SIPS, SLIPS AND SNIPPETS OF LOVE 7

Sunday 30th October

Phil made them both cups of tea, his hand shaking so much he spilled most of it in the saucer; and then sat on the bed next to her, his one chair was piled high with Law text books.  Next thing they were kissing and then with only the slightest of insinuating from June they just drifted backwards and on to the bed.  She helped him to undo her blouse and bra and slid them off and onto the floor.  June unbuttoned his shirt and ran her fingers through his fine bronzed chest hair.  Then with very little fuss they just did it, and then did it again and then did it again.  Phil thought it was amazing, better than he had ever imagined it could be.

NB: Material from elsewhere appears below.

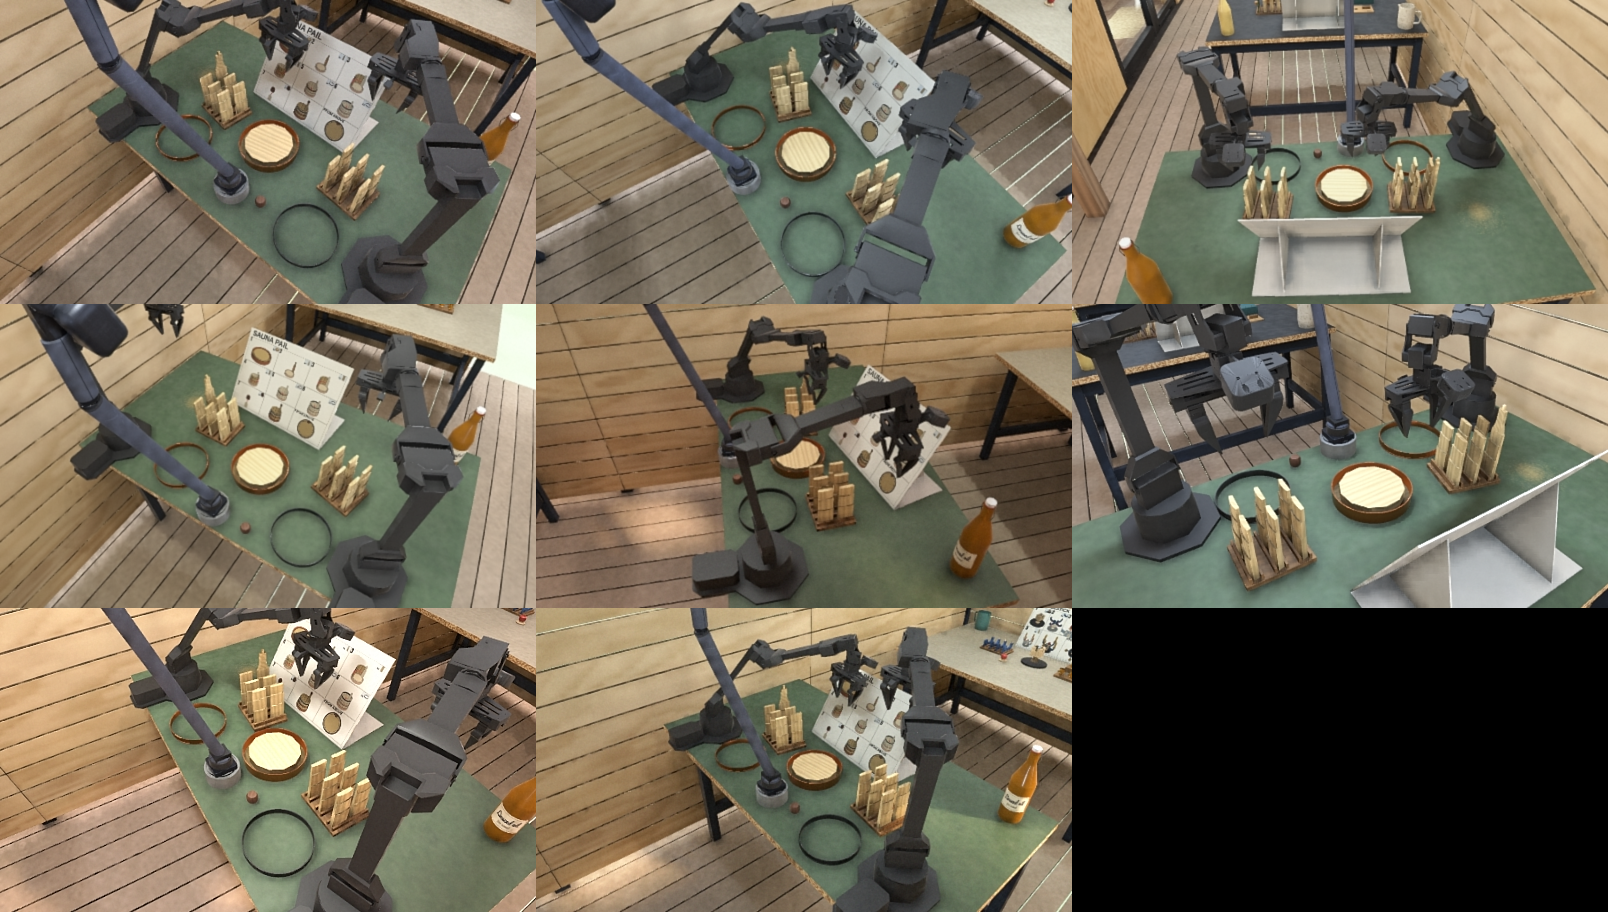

He was obviously a virgin, but she never told him that she wasn’t.  ‘What you don’t know doesn’t hurt you, does it?’ she reasoned.  And besides she was so happy to have found someone she could love in this way again.  After her first love she never thought she’d feel this way about anyone again.  And Phil was safe, solid, secure.  It was going to work out this time, she knew it, deep down in her bones she knew he was the man she would marry.

*  * *

Phil would never forget that first time and how natural it had seemed, not sordid at all.  As they sat on the bed he bent down to put his empty cup on the floor and June handed him hers, he was placing them carefully at their feet when she leaned back and with one hand slowly drew some hairpins from her hair, and it tumbled and cascaded slowly down and around her face.  He had never seen anything so amazingly gorgeous, so wonderful, and as he put his hands up and tried to hold her head she kept tossing it gently back and forth and her hair was dancing around her head.  It was like a game, every time he tried to stop her, carefully holding her face loosely in his fingers, she moved it from side to side and set her hair going again, but secretly he was hoping this moment would last forever – that her cascading hair would never stop swirling around her beautiful face.  And whenever he thought of June, that image of her hair swishing around her face came flooding into his mind.  That was the day they first made love, the first time Phil had ever made love, the first time he had seen a woman naked, the first time a woman had touched him, the first time he had felt a body gliding over his, the first time he had raked his fingers through pubic hair, the first time he had ever orgasmed in the company of another person, and even while he was doing it he was imagining seeing her hair tumbling around her face.  That was the trigger he always used, it never failed to arouse him, even when she had her hair cut short in her thirties he would remember those loose bangs swirling round her pretty upturned face.  The way her hair had floated around her face was magical, he had never seen that before and would never forget it either.

*  * *

Though June knew she had him, entranced, bewitched almost, he was like a child where loving was concerned, he really didn’t have much of a clue, she had to show him everything – but subtly – the last thing she wanted was him thinking she was some sort of slut.  But once he started he was like an express train, ‘Slow down a bit’ she whispered into his ear, ‘you can take your time, its better when you do it slower.’  And he learnt quickly enough, but like a lot of men she thought, he didn’t have a lot of imagination in that department.  He knew what worked for him, and he didn’t really think too deeply about what might be working for her.  Not that she was complaining, it worked, that was what mattered, and in time it would get even better, or her name was not June Wilkinson, or very soon would be.

*  * *

And now he had the problem of dumping Joyce.   How on earth, actually what on earth, was he going to tell her?  In the end he chickened out, and just mumbled that he thought it might be best if they stopped seeing each other.  She looked up at him, blinking through those big horn-rimmed glasses which must have been pretty strong as the lenses made her eyes so look much bigger than they should do, and Phil kept looking down at his upturned hands, he just couldn’t look her in the eye.  A strange mixture of guilt and impatience; he just wanted her to go, for him never to have to see her again.  After a couple of minutes she said, “So, is this the end Phil, is it over?” and he just sat there, looking down, he nodded silently and guiltily, still refusing to look her in the eye.  She sat for a minute or two myopically blinking then seemed to shake herself, as if out of a dream, she sighed, stood up and simply put on her coat and left without another word, closing his bedroom door quietly behind her.  Phil had never felt so ashamed in his life.  What a rat.  He didn’t know if she cried when she got home, but he very nearly did, for his own pathetic cowardice.  He never saw her again; she just sort of disappeared from sight.  He was both relieved and guiltily concerned for her at the same time until he heard a couple months later from one of his colleagues in the same year that ‘He would never guess what, but that Joyce he used to hang around with was getting married in a few week’s time to one of the post-grad tutors in the History Faculty.’